The book "Three Halves of an Apple" is the memoirs of Khadijah Shad, the mother of two martyrs of the defender of shrine, Mustafa and Mujtaba Bakhti which has been authored by Mohammad Mahmoudi Nourabadi. It has been published in 296 pages and in 2500 copies in 2019 by Khat-e Moghaddam Publications.

The book consists of 19 chapters; attached by photos given by the family of the two martyrs to the audience at the end of the book. The author by setting aside the linear narration, has tried to write the book in his own narration and pen, far from what is common in memory books and documented and fictional biographies which is the direct quotation of oral history.  It can be said that he has succeeded in this way with a high percentage. Simply put, this book, unlike many of the books that contain the oral history of war, does not begin with the narration of the birthplace of the two martyrs and how they grew up. The author has deliberately disrupted the linear narration.

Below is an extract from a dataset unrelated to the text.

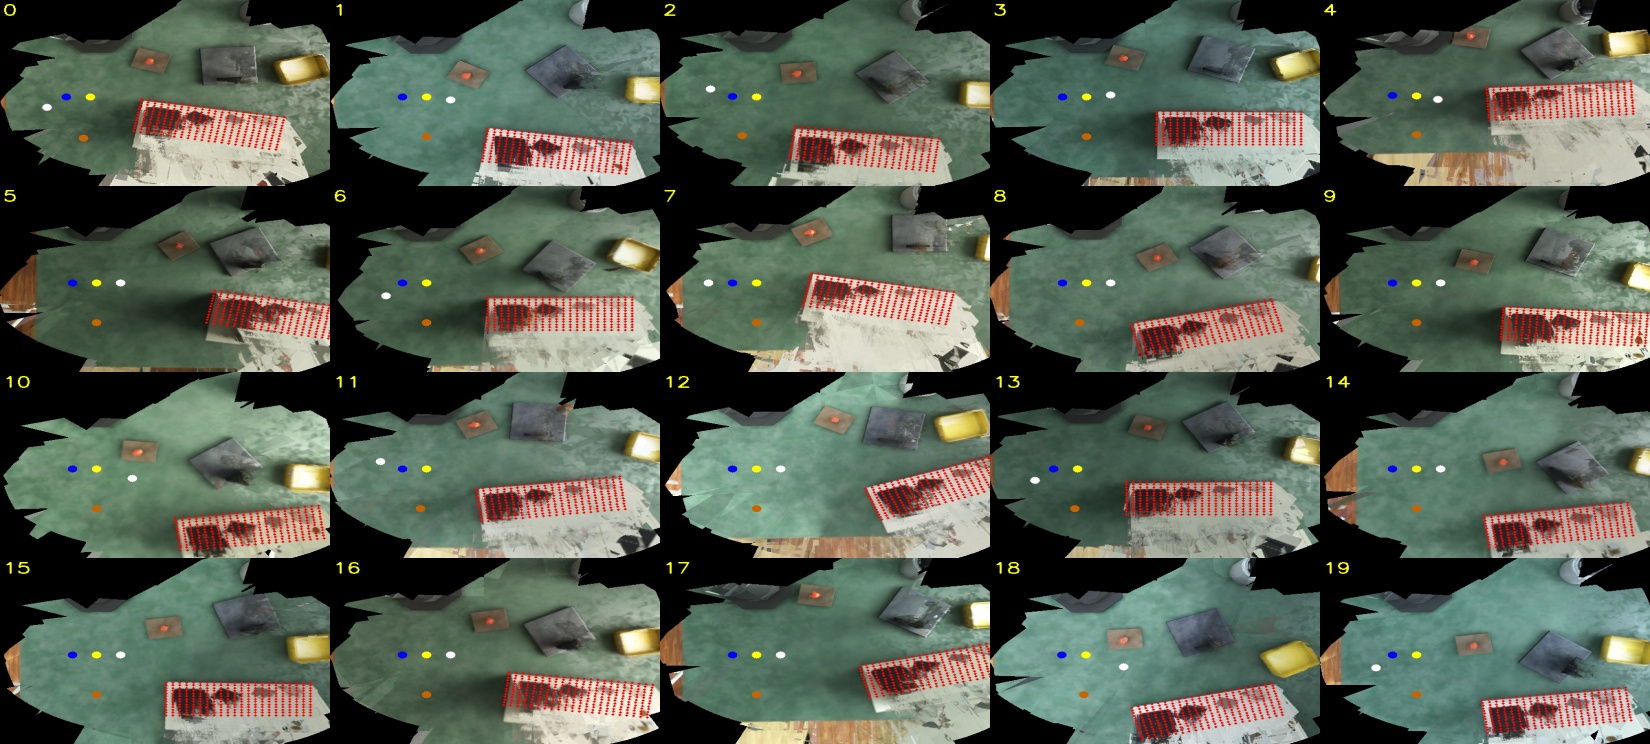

This documented story is the result of hours of interview with Khadijah Shad who along with her family resides in the city of Mashhad. The first chapter begins with the ringtone of the mobile phone of the two martyrs' mother ringing on 23rd of July 2015. The ring that worries Khadija's heart, and the reader along with her brings this worry and restlessness until the final lines of the book. Fatemeh is the younger daughter of Mustafa who comes to her grandmother to ask about the health of her father and uncle. Most chapters of the book are spent in Mashhad. Mustafa, 33 and the eldest son of the Bakhti family, along with his brother traveled to Syria by the Afghan's Fatemion Division to fight terrorists in the cities of Homs and Tadmor for reasons later elaborated in the book. Mohaddeseh, the older sister of Fatemeh and the eldest daughter of Mustafa with her childish curiosity wants to find out what is going on.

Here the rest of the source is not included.